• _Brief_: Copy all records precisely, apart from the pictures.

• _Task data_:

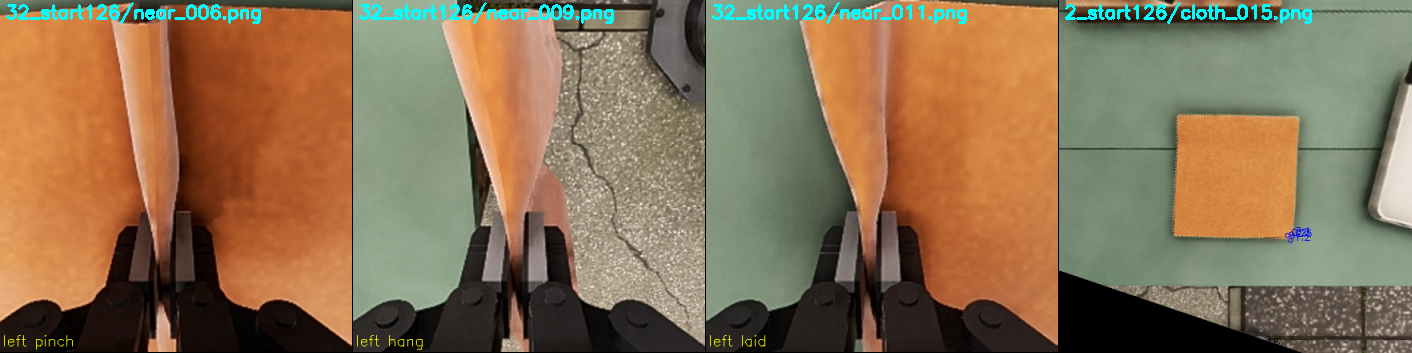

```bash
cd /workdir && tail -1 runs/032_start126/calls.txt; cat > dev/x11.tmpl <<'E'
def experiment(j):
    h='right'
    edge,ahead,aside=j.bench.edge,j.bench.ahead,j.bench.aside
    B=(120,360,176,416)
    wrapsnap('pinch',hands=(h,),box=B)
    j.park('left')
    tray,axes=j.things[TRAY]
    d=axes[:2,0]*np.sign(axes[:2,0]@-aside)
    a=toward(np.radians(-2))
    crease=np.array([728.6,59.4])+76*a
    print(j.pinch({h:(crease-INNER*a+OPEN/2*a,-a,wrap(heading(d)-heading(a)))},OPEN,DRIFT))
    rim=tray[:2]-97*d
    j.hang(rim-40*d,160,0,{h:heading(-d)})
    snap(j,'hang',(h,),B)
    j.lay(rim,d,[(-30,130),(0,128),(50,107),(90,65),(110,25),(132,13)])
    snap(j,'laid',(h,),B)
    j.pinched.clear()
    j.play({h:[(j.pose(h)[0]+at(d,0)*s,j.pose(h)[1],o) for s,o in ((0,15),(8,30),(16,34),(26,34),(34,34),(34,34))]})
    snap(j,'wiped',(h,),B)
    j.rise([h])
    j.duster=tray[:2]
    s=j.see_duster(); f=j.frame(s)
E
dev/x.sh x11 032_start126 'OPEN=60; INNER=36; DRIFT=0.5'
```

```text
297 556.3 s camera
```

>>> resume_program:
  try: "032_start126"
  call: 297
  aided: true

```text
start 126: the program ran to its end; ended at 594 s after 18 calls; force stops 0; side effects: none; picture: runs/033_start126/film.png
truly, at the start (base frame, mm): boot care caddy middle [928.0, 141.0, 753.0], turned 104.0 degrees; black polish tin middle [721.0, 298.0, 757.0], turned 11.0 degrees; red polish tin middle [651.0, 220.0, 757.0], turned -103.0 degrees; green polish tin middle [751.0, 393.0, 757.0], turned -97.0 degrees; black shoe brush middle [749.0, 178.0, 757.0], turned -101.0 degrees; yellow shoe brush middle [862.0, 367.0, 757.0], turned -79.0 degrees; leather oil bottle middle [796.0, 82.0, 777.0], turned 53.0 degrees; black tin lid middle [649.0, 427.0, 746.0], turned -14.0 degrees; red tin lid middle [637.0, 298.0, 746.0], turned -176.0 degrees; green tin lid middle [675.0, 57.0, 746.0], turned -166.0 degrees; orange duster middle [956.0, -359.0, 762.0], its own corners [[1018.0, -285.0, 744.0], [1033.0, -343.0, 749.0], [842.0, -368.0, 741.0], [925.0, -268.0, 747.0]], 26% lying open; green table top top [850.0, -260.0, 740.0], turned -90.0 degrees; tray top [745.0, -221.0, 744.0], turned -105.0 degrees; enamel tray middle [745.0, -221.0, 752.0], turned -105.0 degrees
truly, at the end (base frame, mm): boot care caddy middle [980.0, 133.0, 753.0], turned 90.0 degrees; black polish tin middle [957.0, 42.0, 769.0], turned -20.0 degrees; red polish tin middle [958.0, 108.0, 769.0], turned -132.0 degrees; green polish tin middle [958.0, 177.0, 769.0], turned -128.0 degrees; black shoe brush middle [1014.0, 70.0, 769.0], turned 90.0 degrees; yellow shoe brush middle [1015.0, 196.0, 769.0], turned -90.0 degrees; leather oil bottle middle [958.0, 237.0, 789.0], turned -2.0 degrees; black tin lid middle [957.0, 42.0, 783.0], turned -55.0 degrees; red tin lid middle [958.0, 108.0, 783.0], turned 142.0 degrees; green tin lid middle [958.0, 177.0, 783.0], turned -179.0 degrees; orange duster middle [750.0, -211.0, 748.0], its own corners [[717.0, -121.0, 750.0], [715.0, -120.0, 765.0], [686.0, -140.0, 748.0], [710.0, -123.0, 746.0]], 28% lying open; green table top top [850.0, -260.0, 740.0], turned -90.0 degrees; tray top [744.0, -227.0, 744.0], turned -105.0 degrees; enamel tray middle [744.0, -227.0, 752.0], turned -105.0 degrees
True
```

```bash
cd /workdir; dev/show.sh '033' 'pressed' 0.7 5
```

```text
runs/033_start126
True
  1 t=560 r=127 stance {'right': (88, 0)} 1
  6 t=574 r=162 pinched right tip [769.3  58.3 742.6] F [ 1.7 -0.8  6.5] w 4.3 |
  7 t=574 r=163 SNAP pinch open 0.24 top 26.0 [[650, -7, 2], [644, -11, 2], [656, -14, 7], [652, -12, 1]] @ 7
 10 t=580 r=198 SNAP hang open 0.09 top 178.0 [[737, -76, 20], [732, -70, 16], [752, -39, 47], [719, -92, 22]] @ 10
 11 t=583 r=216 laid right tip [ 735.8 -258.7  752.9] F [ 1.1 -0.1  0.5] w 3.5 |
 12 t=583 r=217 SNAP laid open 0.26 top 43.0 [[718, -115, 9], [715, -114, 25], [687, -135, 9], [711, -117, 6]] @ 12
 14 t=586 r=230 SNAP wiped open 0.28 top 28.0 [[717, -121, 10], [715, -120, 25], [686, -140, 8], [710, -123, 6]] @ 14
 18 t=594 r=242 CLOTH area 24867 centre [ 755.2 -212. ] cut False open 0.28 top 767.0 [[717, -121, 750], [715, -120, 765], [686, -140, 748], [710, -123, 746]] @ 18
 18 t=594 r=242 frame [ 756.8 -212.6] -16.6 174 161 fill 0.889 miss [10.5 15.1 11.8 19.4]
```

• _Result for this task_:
```bash
cd /workdir && tail -1 runs/032_start126/calls.txt; cat > dev/x11.tmpl <<'E'
def experiment(j):
    h='right'
    edge,ahead,aside=j.bench.edge,j.bench.ahead,j.bench.aside
    B=(120,360,176,416)
    wrapsnap('pinch',hands=(h,),box=B)
    j.park('left')
    tray,axes=j.things[TRAY]
    d=axes[:2,0]*np.sign(axes[:2,0]@-aside)
    a=toward(np.radians(-2))
    crease=np.array([728.6,59.4])+76*a
    print(j.pinch({h:(crease-INNER*a+OPEN/2*a,-a,wrap(heading(d)-heading(a)))},OPEN,DRIFT))
    rim=tray[:2]-97*d
    j.hang(rim-40*d,160,0,{h:heading(-d)})
    snap(j,'hang',(h,),B)
    j.lay(rim,d,[(-30,130),(0,128),(50,107),(90,65),(110,25),(132,13)])
    snap(j,'laid',(h,),B)
    j.pinched.clear()
    j.play({h:[(j.pose(h)[0]+at(d,0)*s,j.pose(h)[1],o) for s,o in ((0,15),(8,30),(16,34),(26,34),(34,34),(34,34))]})
    snap(j,'wiped',(h,),B)
    j.rise([h])
    j.duster=tray[:2]
    s=j.see_duster(); f=j.frame(s)
E
dev/x.sh x11 032_start126 'OPEN=60; INNER=36; DRIFT=0.5'
```

```text
297 556.3 s camera
```

>>> resume_program:
  try: "032_start126"
  call: 297
  aided: true

```text
start 126: the program ran to its end; ended at 594 s after 18 calls; force stops 0; side effects: none; picture: runs/033_start126/film.png
truly, at the start (base frame, mm): boot care caddy middle [928.0, 141.0, 753.0], turned 104.0 degrees; black polish tin middle [721.0, 298.0, 757.0], turned 11.0 degrees; red polish tin middle [651.0, 220.0, 757.0], turned -103.0 degrees; green polish tin middle [751.0, 393.0, 757.0], turned -97.0 degrees; black shoe brush middle [749.0, 178.0, 757.0], turned -101.0 degrees; yellow shoe brush middle [862.0, 367.0, 757.0], turned -79.0 degrees; leather oil bottle middle [796.0, 82.0, 777.0], turned 53.0 degrees; black tin lid middle [649.0, 427.0, 746.0], turned -14.0 degrees; red tin lid middle [637.0, 298.0, 746.0], turned -176.0 degrees; green tin lid middle [675.0, 57.0, 746.0], turned -166.0 degrees; orange duster middle [956.0, -359.0, 762.0], its own corners [[1018.0, -285.0, 744.0], [1033.0, -343.0, 749.0], [842.0, -368.0, 741.0], [925.0, -268.0, 747.0]], 26% lying open; green table top top [850.0, -260.0, 740.0], turned -90.0 degrees; tray top [745.0, -221.0, 744.0], turned -105.0 degrees; enamel tray middle [745.0, -221.0, 752.0], turned -105.0 degrees
truly, at the end (base frame, mm): boot care caddy middle [980.0, 133.0, 753.0], turned 90.0 degrees; black polish tin middle [957.0, 42.0, 769.0], turned -20.0 degrees; red polish tin middle [958.0, 108.0, 769.0], turned -132.0 degrees; green polish tin middle [958.0, 177.0, 769.0], turned -128.0 degrees; black shoe brush middle [1014.0, 70.0, 769.0], turned 90.0 degrees; yellow shoe brush middle [1015.0, 196.0, 769.0], turned -90.0 degrees; leather oil bottle middle [958.0, 237.0, 789.0], turned -2.0 degrees; black tin lid middle [957.0, 42.0, 783.0], turned -55.0 degrees; red tin lid middle [958.0, 108.0, 783.0], turned 142.0 degrees; green tin lid middle [958.0, 177.0, 783.0], turned -179.0 degrees; orange duster middle [750.0, -211.0, 748.0], its own corners [[717.0, -121.0, 750.0], [715.0, -120.0, 765.0], [686.0, -140.0, 748.0], [710.0, -123.0, 746.0]], 28% lying open; green table top top [850.0, -260.0, 740.0], turned -90.0 degrees; tray top [744.0, -227.0, 744.0], turned -105.0 degrees; enamel tray middle [744.0, -227.0, 752.0], turned -105.0 degrees
True
```

```bash
cd /workdir; dev/show.sh '033' 'pressed' 0.7 5
```

```text
runs/033_start126
True
  1 t=560 r=127 stance {'right': (88, 0)} 1
  6 t=574 r=162 pinched right tip [769.3  58.3 742.6] F [ 1.7 -0.8  6.5] w 4.3 |
  7 t=574 r=163 SNAP pinch open 0.24 top 26.0 [[650, -7, 2], [644, -11, 2], [656, -14, 7], [652, -12, 1]] @ 7
 10 t=580 r=198 SNAP hang open 0.09 top 178.0 [[737, -76, 20], [732, -70, 16], [752, -39, 47], [719, -92, 22]] @ 10
 11 t=583 r=216 laid right tip [ 735.8 -258.7  752.9] F [ 1.1 -0.1  0.5] w 3.5 |
 12 t=583 r=217 SNAP laid open 0.26 top 43.0 [[718, -115, 9], [715, -114, 25], [687, -135, 9], [711, -117, 6]] @ 12
 14 t=586 r=230 SNAP wiped open 0.28 top 28.0 [[717, -121, 10], [715, -120, 25], [686, -140, 8], [710, -123, 6]] @ 14
 18 t=594 r=242 CLOTH area 24867 centre [ 755.2 -212. ] cut False open 0.28 top 767.0 [[717, -121, 750], [715, -120, 765], [686, -140, 748], [710, -123, 746]] @ 18
 18 t=594 r=242 frame [ 756.8 -212.6] -16.6 174 161 fill 0.889 miss [10.5 15.1 11.8 19.4]
```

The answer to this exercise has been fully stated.